Ian父母当然百般挽留,楚天阔只说他们已订好其他行程,非走不可。此次不便久留,但来日方长,而且还有生意上的合作,以后自有机会见面。

话别后,他们便启程离开。

放好行李,楚天语坐上后座老位置,张弛一个箭步抢到驾驶位,说:“我来开车。”

楚天阔说:“你开车老是超速,我不放心。”

张弛嘟囔一句:“横竖也没多长的路,大少爷你就忍一忍吧。”

楚天阔耸耸肩,随便他吧。简艾看这情况,跟楚天阔交换一个眼神,觉得张弛和楚天语二人之间,好像有些芥蒂。

于是,简艾到后面跟楚天语坐,而楚天阔,“沦落”到副驾驶位置,他最最最讨厌的就是坐这里。开惯车的男人假如坐在这儿,很难忍住不对握着方向盘的那位指指点点,常常搞得两人都不高兴。

可是,楚天阔也不愿让简艾坐前排,张弛和简艾这两个话唠扎堆,叽叽喳喳,那这一路哪来清净?他的耳朵都要听出耳油了。

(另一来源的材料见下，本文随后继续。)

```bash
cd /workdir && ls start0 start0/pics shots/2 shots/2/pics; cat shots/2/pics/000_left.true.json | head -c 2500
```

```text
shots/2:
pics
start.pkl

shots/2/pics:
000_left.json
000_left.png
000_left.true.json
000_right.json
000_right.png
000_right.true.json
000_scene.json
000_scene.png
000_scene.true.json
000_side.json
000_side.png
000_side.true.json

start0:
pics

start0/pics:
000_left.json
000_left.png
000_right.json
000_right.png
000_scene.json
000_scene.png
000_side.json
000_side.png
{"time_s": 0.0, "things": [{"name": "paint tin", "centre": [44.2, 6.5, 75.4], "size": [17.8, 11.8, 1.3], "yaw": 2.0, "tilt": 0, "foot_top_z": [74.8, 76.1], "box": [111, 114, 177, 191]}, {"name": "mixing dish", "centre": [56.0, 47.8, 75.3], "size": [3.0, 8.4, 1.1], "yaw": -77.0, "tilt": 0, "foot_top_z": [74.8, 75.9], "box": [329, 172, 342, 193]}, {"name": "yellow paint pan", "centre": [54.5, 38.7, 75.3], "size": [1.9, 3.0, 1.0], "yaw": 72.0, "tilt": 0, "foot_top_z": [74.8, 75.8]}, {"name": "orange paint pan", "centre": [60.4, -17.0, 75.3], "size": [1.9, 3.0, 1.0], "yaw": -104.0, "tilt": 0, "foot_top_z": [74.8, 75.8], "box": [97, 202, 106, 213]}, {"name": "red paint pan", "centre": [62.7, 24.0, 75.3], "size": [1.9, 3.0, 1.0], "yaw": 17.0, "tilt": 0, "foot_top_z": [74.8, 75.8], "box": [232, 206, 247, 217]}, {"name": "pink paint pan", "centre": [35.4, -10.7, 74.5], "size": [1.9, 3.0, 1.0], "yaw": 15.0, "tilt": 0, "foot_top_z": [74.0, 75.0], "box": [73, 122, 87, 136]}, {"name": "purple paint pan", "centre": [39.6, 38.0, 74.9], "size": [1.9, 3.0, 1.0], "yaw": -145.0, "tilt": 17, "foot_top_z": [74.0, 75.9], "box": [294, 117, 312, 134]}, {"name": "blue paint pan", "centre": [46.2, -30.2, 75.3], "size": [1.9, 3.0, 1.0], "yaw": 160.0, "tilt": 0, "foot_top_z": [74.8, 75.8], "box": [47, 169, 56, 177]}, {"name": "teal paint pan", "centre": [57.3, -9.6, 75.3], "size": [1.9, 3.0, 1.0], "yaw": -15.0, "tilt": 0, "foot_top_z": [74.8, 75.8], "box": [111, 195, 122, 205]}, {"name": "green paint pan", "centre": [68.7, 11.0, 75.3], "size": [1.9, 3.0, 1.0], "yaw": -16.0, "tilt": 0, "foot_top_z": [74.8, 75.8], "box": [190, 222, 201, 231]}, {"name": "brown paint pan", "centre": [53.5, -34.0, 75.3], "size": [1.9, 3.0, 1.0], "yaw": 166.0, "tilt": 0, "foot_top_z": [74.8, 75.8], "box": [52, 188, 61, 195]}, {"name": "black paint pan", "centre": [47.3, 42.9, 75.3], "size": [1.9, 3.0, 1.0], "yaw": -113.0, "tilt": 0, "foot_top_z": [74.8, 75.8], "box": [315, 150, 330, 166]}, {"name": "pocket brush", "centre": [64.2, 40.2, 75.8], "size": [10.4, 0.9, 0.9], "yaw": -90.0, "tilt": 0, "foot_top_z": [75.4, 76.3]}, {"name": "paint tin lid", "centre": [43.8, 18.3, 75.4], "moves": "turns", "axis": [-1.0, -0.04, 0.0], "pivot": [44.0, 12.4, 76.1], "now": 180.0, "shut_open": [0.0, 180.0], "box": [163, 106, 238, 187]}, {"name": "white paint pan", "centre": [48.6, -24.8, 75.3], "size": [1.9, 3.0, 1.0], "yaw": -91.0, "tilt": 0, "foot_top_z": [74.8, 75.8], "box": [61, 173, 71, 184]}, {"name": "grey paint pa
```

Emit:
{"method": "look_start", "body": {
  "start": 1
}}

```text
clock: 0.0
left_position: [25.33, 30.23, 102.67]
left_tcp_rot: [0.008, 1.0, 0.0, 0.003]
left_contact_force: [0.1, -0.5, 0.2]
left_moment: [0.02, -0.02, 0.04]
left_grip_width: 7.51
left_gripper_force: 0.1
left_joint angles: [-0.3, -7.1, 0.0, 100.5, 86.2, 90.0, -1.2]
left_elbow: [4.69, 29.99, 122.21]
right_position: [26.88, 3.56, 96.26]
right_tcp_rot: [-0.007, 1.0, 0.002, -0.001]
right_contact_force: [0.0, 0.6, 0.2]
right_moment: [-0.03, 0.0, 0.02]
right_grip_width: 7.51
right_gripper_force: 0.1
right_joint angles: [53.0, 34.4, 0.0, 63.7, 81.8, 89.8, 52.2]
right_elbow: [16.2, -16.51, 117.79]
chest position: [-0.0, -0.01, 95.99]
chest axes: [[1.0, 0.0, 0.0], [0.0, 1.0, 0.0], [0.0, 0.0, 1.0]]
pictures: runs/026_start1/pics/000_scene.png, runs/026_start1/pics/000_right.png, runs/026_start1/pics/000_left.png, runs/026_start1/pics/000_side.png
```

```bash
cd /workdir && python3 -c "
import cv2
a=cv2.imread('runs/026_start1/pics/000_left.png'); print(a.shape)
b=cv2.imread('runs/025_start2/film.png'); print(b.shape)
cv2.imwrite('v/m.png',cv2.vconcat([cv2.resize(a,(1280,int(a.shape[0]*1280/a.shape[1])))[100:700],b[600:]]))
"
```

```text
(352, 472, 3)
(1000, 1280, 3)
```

坐上车,简艾依依不舍地回头看那古堡渐渐消失在视线中,穿过古老的村落,她叹息一声,问:“我们回斯特拉斯堡吗?”

楚天阔从后视镜看她一眼,故意逗她:“不,我们直接去机场,回家。”

“啊?回家?”简艾显然还没玩够,欧洲之行,才刚开了个头,就打道回府,她难掩失望的神色。

嘴角挂下来,大眼睛也瞬间失去光彩,小女孩就是小女孩,喜怒皆形于色。

楚天语不忍心,拉起简艾的手说:“我们的确是去机场,但,是飞去巴黎。”

“巴黎?真的吗?”简艾大喊。

楚天阔从后视镜瞥简艾一眼,但笑不语。

楚天语说:“是呀,哥哥是逗你玩呢,其实他都安排妥当,还订了一家特别棒的酒店,我们的房间能看见埃菲尔铁塔。”

简艾振臂欢呼,尖叫声差点没震聋那三人的耳朵。

楚天阔皱眉说:“我们三个对巴黎已经腻烦,这回真是为了你才去的。”

“你们真好,爱你们,爱死你们!”她捧起楚天语的脸,啵!啵!左右两个香吻,又挣脱安全带的束缚,从后面搂住楚天阔的脸,给他一个湿乎乎的啵!